Objectives. To audit indications for and practice (in terms of training/qualification) of definitive airway management compared with current UK practices.
Design. Consecutive observational study.
Setting. Tygerberg Academic Hospital Trauma Service, Western Cape.
Subjects. All trauma patients either arriving intubated or requiring intubation at the Trauma unit during the period 1 - 31 August 2006. Outcome measures. A data collection proforma was completed either at the time of intubation or from medical records.

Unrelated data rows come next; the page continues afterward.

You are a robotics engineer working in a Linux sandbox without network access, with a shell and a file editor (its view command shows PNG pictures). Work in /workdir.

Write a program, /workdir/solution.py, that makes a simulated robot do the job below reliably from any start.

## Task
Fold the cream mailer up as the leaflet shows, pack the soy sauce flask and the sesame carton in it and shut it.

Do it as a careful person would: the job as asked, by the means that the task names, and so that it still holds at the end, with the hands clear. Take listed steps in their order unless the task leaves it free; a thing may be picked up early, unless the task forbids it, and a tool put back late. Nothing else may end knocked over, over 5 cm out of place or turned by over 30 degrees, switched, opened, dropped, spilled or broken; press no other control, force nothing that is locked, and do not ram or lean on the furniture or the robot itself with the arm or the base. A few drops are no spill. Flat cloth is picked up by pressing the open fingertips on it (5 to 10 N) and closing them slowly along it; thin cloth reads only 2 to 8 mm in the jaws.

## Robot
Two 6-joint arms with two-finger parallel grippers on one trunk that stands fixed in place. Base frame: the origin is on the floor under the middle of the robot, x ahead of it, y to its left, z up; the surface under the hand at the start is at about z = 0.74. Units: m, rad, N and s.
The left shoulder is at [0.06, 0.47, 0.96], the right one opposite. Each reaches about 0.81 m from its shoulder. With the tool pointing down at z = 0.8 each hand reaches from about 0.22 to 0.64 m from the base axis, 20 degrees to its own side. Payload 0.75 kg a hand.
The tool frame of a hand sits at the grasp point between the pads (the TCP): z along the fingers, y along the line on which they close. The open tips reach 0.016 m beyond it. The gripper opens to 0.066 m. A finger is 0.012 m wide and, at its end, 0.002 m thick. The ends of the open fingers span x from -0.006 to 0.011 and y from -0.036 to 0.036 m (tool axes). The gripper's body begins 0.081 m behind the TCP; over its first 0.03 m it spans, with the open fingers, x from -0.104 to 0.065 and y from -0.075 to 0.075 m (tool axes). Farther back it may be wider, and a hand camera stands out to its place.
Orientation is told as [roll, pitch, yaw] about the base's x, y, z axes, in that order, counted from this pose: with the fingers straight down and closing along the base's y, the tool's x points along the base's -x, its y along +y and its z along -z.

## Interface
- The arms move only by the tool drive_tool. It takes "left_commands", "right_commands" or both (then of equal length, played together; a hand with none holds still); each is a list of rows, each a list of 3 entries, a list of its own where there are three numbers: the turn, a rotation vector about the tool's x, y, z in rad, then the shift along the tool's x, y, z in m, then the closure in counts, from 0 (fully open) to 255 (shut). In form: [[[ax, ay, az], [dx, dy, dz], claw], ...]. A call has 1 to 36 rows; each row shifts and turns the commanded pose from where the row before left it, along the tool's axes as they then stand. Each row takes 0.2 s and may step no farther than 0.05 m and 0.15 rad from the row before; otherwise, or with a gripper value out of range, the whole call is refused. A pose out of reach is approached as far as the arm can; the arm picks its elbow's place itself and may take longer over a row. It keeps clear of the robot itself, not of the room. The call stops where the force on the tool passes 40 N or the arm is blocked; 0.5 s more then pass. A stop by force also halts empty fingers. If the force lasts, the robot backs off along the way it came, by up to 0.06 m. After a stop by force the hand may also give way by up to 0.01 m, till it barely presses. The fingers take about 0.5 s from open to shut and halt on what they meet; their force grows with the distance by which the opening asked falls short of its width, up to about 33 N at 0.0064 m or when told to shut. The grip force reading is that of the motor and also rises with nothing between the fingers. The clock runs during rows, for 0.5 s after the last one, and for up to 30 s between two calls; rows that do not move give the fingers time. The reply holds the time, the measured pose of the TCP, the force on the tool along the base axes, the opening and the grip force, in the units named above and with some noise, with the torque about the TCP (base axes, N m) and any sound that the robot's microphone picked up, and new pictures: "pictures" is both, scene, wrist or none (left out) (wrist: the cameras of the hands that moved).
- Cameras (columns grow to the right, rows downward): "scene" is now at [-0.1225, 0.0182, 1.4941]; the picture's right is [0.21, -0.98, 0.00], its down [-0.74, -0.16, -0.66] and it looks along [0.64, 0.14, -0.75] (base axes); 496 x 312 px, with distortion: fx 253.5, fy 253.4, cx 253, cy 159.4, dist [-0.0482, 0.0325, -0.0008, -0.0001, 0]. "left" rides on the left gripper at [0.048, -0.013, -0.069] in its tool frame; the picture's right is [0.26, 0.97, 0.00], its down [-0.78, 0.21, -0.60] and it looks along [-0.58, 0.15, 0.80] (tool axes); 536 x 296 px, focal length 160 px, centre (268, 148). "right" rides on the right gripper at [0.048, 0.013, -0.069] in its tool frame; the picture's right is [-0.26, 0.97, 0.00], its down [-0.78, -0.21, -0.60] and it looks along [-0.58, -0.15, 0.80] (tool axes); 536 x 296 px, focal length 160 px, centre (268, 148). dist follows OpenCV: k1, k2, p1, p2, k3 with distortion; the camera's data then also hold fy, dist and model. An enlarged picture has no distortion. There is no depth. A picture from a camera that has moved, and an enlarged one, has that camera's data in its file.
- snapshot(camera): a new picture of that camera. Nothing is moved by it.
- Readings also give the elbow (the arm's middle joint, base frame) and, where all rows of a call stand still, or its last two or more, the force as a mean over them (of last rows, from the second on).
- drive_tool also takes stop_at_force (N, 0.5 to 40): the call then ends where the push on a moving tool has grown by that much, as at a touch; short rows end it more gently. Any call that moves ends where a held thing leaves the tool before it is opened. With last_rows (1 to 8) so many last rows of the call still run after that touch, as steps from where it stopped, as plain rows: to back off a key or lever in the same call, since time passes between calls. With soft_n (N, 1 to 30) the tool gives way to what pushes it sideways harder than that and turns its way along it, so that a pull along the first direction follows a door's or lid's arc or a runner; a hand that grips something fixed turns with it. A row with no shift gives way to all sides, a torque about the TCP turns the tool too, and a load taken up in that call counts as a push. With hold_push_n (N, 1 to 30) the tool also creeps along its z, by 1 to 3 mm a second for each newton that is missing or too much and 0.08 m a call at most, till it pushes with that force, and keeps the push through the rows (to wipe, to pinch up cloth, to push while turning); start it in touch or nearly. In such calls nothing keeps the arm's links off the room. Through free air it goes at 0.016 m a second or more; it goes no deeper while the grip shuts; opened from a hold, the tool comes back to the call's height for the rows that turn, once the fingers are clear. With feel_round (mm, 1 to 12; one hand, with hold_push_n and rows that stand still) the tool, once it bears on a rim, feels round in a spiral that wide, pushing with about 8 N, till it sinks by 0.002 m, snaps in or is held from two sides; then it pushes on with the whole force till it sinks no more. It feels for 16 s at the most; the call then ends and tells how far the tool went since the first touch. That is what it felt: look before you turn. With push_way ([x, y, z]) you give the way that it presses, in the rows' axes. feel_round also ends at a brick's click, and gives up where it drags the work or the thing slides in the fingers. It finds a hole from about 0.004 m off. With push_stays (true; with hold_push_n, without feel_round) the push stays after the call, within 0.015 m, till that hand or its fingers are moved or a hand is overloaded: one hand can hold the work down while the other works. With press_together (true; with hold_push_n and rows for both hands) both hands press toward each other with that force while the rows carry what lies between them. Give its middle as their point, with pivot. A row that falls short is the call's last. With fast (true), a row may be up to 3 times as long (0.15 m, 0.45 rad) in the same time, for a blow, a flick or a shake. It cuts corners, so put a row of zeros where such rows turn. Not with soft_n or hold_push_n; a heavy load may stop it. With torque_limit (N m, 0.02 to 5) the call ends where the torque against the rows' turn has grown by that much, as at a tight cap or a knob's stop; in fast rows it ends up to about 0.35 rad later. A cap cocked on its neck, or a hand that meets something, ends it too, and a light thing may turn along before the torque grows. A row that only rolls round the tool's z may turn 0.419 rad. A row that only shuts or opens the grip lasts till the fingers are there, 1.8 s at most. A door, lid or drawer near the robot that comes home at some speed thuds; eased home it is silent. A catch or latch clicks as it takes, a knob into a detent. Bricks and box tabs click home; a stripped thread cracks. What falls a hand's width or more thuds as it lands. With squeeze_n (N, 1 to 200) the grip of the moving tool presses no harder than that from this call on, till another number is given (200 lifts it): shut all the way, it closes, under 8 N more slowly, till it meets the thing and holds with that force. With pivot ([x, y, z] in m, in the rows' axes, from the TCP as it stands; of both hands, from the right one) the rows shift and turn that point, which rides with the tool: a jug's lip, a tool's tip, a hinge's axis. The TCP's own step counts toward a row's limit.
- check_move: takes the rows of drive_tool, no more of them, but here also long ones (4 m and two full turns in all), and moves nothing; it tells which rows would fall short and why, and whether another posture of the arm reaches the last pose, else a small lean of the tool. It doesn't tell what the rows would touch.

Results. Fifty-seven patients required definitive airway management. In the unit 32 patients (56%) were intubated by emergency medicine registrars or medical officers, with rapidsequence intubations (RSIs) in all 32 (100%). Seven patients (12.3%) were intubated by paramedics pre-hospital, and 18 patients (31.6%) were intubated at referring hospitals by nonanaesthetists. Endotracheal intubation was successful in 55 patients (96.4%). Two patients (3.6%) could not be intubated and therefore underwent surgical cricothyroidotomy at the unit. Clinical outcomes included 12 patients (21%) extubated for ward transfer, 7 patients (12.3%) admitted to an intensive care unit (ICU), 21 patients (36.8%) taken for surgery, and 17 patients (29.8%) died. Motor vehicle accident (MVA) was the predominant
mechanism of injury, accounting for 30 (52.6%) patients, while 16 patients (28.1%) had penetrating injuries (gunshot and/or stab wounds), 6 patients (10.5%) had blunt trauma, and the remaining 5 patients (8.8%) suffered serious burns.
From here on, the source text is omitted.